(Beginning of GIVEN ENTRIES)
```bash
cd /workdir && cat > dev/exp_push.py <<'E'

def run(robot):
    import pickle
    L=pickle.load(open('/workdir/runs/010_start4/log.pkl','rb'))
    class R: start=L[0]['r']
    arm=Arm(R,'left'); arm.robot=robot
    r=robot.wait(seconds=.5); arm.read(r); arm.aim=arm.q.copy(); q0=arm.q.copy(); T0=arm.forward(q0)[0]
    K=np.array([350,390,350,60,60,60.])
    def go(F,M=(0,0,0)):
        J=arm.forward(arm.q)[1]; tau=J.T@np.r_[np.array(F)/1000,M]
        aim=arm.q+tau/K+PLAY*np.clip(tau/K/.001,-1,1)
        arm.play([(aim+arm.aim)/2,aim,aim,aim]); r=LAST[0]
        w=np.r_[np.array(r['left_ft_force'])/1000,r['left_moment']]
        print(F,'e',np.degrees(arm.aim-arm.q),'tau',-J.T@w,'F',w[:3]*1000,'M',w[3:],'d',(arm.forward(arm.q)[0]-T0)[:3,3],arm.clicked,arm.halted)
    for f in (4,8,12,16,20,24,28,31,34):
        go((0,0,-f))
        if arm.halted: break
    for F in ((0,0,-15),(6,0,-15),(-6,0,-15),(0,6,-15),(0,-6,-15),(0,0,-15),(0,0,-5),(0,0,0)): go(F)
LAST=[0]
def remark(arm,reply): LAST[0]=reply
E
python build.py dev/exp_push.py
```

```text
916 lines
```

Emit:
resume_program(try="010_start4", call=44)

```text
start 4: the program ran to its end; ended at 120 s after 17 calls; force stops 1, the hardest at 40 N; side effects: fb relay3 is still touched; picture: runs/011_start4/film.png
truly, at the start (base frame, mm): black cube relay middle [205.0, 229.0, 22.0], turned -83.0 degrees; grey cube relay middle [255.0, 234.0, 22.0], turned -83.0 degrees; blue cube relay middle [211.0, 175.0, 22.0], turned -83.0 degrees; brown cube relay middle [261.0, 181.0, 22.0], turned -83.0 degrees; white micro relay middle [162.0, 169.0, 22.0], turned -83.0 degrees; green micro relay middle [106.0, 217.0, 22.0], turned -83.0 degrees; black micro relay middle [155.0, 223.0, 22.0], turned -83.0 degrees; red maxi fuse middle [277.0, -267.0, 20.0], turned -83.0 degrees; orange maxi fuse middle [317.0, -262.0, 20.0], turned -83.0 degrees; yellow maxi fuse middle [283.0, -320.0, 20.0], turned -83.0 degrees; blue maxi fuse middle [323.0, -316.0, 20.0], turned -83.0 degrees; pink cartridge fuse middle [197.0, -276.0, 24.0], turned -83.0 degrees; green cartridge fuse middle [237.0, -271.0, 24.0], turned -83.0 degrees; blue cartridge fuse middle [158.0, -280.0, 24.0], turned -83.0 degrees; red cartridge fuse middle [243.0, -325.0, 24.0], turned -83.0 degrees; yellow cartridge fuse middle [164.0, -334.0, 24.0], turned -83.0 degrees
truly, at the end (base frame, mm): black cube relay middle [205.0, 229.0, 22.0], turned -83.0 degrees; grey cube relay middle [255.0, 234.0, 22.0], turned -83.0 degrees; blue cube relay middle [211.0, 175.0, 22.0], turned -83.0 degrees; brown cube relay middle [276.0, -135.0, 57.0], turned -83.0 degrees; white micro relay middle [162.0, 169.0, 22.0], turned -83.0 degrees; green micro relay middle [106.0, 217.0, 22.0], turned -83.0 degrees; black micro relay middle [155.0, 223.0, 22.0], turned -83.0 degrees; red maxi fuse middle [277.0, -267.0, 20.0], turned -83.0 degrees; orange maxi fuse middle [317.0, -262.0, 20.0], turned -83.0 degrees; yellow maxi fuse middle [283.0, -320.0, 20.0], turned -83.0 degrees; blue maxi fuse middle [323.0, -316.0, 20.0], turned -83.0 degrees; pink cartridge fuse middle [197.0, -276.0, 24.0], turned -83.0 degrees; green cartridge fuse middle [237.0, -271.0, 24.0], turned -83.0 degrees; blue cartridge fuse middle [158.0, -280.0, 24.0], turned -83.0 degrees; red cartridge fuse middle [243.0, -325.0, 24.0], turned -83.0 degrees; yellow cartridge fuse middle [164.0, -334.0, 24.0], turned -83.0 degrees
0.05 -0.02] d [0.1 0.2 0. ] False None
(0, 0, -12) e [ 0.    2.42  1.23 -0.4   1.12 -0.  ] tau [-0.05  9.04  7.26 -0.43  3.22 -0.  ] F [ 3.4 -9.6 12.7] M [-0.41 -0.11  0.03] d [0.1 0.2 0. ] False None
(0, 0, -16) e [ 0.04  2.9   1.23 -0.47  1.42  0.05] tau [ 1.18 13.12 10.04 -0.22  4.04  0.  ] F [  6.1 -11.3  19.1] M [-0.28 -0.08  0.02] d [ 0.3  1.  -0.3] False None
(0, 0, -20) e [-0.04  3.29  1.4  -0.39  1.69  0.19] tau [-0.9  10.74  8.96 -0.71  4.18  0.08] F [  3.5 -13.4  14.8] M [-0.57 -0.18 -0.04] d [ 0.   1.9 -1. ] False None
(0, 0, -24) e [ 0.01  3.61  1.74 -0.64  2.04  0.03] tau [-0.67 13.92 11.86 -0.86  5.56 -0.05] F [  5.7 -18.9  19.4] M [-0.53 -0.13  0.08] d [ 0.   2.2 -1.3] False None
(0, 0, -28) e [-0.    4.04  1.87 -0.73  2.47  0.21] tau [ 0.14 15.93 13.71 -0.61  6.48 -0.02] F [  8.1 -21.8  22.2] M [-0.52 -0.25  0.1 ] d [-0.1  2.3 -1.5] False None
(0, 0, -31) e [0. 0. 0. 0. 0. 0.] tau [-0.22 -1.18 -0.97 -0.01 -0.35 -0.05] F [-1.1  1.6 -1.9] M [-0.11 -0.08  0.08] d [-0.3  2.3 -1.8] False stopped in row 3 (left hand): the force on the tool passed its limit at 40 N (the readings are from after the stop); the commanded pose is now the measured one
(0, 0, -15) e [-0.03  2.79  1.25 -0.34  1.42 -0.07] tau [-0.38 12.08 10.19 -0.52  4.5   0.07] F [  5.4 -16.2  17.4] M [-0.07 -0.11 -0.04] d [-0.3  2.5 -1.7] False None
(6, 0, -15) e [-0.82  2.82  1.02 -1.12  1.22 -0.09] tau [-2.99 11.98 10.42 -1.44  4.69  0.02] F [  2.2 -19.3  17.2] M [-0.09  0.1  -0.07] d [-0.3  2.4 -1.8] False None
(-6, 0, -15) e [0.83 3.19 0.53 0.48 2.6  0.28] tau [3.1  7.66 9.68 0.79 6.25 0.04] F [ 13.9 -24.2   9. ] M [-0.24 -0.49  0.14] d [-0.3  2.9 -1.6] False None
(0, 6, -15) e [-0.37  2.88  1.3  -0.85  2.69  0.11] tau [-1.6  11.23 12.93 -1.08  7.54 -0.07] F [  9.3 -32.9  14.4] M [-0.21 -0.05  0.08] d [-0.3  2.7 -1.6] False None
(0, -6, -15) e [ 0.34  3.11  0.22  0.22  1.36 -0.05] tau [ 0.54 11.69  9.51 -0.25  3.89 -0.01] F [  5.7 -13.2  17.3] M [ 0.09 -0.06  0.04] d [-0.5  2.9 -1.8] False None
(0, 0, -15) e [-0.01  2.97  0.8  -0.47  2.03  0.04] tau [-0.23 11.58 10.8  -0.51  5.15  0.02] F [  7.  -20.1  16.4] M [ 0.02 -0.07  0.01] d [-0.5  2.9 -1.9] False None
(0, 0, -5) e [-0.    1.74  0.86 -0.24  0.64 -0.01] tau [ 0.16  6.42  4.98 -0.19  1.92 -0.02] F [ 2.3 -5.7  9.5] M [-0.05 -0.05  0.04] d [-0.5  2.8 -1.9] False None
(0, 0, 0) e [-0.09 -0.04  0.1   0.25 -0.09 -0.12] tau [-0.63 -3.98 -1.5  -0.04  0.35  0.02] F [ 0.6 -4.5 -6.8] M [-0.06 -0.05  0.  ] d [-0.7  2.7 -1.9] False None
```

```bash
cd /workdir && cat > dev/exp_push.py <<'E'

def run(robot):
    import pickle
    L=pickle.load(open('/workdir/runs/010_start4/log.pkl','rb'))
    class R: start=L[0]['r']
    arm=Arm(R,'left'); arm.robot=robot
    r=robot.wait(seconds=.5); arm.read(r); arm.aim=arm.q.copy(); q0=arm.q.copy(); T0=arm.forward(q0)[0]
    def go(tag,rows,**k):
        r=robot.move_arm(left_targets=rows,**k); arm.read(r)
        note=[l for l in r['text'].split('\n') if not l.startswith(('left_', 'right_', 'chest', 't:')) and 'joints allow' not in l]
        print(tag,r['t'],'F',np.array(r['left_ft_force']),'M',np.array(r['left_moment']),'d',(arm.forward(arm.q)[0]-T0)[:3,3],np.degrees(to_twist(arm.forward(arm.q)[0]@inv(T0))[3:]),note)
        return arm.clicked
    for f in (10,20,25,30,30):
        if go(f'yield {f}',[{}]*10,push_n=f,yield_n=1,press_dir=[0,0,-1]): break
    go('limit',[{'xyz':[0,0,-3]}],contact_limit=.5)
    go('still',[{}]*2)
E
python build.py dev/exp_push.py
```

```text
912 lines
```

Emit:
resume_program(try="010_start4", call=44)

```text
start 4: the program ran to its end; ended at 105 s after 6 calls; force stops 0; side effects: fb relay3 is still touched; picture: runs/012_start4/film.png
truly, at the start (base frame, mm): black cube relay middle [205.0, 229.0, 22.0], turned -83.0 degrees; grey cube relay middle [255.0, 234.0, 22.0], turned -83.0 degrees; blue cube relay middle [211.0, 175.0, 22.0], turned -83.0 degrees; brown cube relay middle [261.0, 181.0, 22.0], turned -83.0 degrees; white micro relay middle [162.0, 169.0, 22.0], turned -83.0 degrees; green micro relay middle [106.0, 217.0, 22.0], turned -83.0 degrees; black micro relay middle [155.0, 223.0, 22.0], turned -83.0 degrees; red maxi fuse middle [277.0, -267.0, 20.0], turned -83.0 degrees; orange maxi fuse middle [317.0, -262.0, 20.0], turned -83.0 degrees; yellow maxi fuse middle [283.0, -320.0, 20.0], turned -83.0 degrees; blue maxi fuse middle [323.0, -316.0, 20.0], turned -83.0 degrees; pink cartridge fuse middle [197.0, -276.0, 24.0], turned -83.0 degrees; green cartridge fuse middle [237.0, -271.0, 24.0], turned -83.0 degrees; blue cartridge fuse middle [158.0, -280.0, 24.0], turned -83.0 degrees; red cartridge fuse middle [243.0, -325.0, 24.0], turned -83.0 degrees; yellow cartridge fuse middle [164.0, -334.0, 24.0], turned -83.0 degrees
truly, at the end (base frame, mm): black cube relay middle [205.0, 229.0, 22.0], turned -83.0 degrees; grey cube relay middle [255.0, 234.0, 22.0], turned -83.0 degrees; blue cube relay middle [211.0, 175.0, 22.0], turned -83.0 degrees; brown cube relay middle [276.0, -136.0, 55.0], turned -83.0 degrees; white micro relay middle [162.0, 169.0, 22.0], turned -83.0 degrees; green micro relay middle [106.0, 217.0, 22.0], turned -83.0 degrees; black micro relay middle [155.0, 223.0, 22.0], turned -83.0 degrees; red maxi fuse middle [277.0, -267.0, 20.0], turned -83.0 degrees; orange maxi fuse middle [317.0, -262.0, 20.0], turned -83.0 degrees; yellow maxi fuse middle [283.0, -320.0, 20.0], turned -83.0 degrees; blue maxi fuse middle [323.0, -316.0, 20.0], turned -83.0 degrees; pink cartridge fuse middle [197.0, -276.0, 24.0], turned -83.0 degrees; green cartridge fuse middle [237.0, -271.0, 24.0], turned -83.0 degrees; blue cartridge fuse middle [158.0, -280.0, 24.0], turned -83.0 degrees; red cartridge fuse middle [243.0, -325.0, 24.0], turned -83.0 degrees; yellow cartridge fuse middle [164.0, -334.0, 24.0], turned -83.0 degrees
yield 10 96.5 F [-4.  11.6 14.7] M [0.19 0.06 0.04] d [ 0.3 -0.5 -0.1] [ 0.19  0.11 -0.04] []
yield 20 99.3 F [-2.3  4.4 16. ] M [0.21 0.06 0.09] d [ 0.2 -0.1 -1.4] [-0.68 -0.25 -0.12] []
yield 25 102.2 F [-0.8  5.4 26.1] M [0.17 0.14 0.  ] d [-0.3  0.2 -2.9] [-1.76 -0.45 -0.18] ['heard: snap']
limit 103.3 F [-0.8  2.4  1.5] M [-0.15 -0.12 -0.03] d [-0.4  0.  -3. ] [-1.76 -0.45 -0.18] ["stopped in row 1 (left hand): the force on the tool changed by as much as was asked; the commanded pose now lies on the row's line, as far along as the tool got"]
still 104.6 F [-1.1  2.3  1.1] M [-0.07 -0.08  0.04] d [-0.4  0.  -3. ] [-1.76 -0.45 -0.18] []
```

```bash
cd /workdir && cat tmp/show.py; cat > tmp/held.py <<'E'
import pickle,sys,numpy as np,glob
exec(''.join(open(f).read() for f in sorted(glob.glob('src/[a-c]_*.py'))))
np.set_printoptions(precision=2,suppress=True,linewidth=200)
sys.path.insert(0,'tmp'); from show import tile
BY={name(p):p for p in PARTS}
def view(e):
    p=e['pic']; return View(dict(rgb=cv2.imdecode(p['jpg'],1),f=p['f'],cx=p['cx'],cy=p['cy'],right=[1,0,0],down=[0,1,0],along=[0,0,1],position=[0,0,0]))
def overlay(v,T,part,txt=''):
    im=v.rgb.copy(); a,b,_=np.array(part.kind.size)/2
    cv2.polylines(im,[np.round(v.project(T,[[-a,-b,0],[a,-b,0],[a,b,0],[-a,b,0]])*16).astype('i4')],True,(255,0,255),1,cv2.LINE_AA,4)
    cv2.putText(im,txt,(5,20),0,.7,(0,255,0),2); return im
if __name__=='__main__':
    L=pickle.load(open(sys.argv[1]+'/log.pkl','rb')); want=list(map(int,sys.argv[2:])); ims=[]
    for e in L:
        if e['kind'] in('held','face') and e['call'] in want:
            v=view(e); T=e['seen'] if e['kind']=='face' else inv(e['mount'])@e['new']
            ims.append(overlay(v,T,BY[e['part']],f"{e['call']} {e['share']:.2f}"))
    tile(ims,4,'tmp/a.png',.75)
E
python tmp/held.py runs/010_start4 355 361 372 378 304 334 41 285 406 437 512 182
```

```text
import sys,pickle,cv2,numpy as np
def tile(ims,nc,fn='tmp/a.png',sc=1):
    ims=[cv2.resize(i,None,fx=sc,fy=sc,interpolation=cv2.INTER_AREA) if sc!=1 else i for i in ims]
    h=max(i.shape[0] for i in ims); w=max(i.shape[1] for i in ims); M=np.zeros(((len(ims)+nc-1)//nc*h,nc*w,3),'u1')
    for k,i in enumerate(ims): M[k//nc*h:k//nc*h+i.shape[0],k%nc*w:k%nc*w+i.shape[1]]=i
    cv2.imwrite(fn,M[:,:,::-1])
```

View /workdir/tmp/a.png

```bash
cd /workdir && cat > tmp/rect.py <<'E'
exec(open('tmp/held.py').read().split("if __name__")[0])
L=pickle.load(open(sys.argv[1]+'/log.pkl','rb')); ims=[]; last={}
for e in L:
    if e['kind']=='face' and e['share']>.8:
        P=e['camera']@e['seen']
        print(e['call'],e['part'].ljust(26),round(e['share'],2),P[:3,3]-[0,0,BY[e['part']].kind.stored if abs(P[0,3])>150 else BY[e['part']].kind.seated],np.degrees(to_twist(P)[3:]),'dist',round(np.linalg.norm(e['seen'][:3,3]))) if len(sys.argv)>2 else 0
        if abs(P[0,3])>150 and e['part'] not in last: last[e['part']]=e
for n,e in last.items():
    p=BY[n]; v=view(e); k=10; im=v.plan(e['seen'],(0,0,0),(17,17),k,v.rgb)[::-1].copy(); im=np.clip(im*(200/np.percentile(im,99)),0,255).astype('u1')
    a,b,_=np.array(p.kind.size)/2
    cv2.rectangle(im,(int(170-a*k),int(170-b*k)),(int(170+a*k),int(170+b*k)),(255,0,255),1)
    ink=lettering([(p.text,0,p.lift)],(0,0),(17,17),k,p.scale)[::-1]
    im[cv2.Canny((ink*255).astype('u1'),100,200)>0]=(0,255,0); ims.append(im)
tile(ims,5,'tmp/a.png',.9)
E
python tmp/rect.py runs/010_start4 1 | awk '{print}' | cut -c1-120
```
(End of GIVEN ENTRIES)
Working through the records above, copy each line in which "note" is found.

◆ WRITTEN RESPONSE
        note=[l for l in r['text'].split('\n') if not l.startswith(('left_', 'right_', 'chest', 't:')) and 'joints allow' not in l]
        print(tag,r['t'],'F',np.array(r['left_ft_force']),'M',np.array(r['left_moment']),'d',(arm.forward(arm.q)[0]-T0)[:3,3],np.degrees(to_twist(arm.forward(arm.q)[0]@inv(T0))[3:]),note)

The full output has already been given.